Pyrrhus

Plutarch

Plutarch. Plutarch's Lives, Vol. IX. Perrin, Bernadotte, translator. Cambridge, MA: Harvard University Press; London: William Heinemann Ltd., 1920.

So Pyrrhus, after accomplishing as it were an expiation for his son and celebrating his obsequies with a brilliant contest, having also vented much of his grief in his fury against the enemy, led his army on towards Argos. And when he learned that Antigonus was already posted on the heights commanding the plain, he pitched his camp near Nauplia. On the following day he sent a herald to Antigonus, calling him a robber, and challenging him to come down into the plain and fight with him for the kingdom.

But Antigonus replied that in conducting a campaign he relied more upon opportunities than upon arms, and that many roads to death lay open to Pyrrhus if he was tired of life. And now to both kings came ambassadors from Argos, entreating them to go away and allow the city to be neutral, but well-disposed towards both. Antigonus, accordingly, consented, and gave his son to the Argives as a hostage; Pyrrhus also agreed to go away, but since he gave no pledge, he remained under suspicion.

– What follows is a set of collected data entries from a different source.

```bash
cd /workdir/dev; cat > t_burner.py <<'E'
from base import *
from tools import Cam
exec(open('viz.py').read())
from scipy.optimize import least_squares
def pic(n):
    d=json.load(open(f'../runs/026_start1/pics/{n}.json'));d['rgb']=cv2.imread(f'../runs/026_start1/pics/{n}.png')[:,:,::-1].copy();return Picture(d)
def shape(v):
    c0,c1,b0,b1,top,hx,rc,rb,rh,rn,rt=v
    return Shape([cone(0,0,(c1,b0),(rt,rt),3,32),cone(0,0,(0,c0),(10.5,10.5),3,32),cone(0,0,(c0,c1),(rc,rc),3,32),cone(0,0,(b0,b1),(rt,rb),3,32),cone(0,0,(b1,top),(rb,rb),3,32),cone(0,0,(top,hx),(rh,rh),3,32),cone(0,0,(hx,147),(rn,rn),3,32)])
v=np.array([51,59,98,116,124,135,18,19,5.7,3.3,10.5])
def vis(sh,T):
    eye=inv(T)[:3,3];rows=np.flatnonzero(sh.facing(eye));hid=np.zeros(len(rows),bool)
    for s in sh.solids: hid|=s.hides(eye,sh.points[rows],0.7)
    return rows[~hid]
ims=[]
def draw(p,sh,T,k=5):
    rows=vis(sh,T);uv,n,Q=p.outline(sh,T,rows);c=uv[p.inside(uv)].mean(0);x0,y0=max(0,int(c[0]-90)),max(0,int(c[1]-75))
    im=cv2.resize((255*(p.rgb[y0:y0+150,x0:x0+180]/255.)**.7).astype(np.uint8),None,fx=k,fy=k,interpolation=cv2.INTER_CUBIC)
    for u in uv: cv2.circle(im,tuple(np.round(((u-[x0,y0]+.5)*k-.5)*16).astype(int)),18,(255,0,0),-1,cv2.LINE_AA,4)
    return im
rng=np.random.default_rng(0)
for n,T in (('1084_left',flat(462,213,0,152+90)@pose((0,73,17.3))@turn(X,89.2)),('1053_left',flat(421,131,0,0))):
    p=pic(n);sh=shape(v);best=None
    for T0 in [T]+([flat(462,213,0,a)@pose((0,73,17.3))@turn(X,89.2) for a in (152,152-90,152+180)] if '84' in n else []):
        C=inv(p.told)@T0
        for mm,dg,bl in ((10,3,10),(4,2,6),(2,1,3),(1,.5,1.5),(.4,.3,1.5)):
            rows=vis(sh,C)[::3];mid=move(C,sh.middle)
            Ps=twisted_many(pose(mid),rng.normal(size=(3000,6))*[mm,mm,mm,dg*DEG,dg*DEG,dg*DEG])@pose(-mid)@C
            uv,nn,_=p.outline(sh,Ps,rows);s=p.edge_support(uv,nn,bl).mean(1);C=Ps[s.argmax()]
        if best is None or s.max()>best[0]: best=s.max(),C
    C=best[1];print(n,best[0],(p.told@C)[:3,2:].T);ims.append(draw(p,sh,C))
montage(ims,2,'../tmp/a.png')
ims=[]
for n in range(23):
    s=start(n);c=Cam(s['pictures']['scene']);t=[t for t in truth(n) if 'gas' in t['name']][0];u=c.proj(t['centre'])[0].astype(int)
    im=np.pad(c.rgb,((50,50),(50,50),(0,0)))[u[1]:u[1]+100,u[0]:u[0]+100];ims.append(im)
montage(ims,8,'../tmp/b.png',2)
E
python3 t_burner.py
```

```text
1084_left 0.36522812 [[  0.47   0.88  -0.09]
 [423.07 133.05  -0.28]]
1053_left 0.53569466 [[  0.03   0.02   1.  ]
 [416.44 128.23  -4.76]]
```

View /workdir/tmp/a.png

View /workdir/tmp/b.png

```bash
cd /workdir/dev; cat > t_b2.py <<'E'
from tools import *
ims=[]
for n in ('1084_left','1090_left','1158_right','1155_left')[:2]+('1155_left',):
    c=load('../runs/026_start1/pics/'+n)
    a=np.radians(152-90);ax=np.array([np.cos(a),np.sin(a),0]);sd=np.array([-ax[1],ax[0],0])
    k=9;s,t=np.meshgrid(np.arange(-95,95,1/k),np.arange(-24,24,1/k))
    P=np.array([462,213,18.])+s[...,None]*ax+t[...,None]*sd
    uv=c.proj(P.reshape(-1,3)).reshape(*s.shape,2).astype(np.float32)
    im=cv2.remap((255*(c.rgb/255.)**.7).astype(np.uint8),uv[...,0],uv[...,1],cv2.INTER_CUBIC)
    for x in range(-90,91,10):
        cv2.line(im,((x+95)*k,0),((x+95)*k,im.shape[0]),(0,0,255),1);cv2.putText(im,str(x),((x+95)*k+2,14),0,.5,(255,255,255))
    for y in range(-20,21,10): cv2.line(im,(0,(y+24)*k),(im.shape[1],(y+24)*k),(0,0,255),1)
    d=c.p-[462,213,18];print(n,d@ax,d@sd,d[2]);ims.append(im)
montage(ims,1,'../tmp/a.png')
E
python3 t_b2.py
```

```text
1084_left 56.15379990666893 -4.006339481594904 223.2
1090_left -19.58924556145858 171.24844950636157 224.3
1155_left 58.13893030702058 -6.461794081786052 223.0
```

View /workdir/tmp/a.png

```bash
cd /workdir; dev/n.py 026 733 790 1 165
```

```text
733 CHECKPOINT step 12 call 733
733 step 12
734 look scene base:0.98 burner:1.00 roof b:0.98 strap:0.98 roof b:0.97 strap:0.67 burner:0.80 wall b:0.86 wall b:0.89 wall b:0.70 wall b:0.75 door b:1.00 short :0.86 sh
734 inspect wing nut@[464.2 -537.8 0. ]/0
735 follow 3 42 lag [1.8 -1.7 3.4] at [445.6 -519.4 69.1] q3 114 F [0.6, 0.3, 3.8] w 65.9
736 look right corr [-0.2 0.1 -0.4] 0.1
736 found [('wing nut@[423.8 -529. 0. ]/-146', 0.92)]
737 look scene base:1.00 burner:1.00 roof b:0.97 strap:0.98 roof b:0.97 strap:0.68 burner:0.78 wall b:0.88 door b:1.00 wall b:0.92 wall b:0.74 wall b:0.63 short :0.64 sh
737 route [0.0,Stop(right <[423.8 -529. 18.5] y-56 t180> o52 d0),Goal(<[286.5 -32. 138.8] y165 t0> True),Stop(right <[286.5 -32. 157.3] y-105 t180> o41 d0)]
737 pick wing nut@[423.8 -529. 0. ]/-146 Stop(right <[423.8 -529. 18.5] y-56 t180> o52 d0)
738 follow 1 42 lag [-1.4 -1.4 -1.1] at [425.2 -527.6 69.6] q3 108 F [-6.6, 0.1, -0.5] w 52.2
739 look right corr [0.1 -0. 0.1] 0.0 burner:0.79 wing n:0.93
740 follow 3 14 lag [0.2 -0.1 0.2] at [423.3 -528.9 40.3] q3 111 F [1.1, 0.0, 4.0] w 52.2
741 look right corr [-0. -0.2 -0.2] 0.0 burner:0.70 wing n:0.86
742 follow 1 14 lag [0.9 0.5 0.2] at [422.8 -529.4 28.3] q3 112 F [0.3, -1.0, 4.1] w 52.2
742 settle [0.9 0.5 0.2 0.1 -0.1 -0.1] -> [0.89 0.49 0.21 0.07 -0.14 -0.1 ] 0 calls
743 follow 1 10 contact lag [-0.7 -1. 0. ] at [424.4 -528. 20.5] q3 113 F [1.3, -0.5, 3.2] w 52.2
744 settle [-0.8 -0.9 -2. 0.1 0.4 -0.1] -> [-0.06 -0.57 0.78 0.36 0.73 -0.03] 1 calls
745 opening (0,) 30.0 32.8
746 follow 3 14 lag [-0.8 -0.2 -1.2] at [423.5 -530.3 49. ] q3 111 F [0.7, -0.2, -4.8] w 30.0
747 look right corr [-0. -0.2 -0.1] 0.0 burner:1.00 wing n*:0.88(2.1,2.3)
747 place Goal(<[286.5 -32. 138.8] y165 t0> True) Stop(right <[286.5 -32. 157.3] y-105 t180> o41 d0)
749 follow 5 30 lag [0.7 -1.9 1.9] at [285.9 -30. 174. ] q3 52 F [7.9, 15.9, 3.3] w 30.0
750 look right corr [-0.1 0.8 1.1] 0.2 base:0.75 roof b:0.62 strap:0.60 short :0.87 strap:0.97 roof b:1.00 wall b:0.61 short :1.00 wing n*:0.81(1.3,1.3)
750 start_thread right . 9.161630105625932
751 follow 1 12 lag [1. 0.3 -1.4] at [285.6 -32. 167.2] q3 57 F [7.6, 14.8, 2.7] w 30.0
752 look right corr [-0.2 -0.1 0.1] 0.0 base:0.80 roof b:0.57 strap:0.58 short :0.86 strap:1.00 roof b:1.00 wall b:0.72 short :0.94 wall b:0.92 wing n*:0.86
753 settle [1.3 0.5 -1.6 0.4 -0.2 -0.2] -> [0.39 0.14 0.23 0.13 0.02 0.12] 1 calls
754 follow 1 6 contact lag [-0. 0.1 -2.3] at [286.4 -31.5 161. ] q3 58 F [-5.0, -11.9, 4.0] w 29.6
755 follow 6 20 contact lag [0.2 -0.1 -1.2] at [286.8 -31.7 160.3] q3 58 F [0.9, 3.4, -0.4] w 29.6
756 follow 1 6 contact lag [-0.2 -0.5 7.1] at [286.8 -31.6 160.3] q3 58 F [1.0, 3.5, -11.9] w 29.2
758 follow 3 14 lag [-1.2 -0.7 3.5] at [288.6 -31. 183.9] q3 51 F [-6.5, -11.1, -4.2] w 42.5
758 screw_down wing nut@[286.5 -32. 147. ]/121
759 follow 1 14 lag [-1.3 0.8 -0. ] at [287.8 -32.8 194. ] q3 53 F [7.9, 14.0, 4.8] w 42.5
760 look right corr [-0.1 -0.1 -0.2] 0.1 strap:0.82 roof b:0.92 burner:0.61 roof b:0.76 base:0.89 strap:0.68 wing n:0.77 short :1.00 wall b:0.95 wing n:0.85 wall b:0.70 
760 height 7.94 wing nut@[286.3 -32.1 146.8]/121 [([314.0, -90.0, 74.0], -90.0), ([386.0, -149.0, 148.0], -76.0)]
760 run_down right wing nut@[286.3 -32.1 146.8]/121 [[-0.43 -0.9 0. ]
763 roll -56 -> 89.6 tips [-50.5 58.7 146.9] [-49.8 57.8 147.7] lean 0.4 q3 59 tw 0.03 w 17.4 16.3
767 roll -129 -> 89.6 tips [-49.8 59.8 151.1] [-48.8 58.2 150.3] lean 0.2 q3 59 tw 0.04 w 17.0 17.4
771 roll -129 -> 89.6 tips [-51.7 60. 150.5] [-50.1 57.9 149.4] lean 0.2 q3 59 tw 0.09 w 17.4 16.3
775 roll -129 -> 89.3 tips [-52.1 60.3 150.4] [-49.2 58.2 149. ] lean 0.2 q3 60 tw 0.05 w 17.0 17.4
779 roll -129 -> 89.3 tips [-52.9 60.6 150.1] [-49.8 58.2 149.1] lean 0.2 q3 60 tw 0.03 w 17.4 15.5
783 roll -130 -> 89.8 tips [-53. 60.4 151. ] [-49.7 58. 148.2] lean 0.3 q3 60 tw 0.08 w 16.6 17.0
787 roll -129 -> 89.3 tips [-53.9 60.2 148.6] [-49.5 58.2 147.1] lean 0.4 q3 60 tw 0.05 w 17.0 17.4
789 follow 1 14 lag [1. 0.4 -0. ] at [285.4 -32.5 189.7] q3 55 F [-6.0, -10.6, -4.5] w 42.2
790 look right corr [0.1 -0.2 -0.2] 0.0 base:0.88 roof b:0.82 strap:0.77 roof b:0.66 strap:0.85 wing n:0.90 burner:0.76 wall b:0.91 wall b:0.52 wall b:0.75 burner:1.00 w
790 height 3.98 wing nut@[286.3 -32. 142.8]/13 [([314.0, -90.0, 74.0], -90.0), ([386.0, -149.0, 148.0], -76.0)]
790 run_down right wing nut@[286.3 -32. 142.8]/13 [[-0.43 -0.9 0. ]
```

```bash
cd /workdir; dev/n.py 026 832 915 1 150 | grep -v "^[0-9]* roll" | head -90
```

Moreover, Pyrrhus himself had a significant portent; for the heads of his sacrificed cattle, though they already lay apart from the bodies, were seen to put out their tongues and lick up their own gore. And besides this, in the city of Argos the priestess of Apollo Lyceius ran forth from the temple crying that she saw the city full of corpses and slaughter, and that the eagle which visited the scene of combat presently vanished away.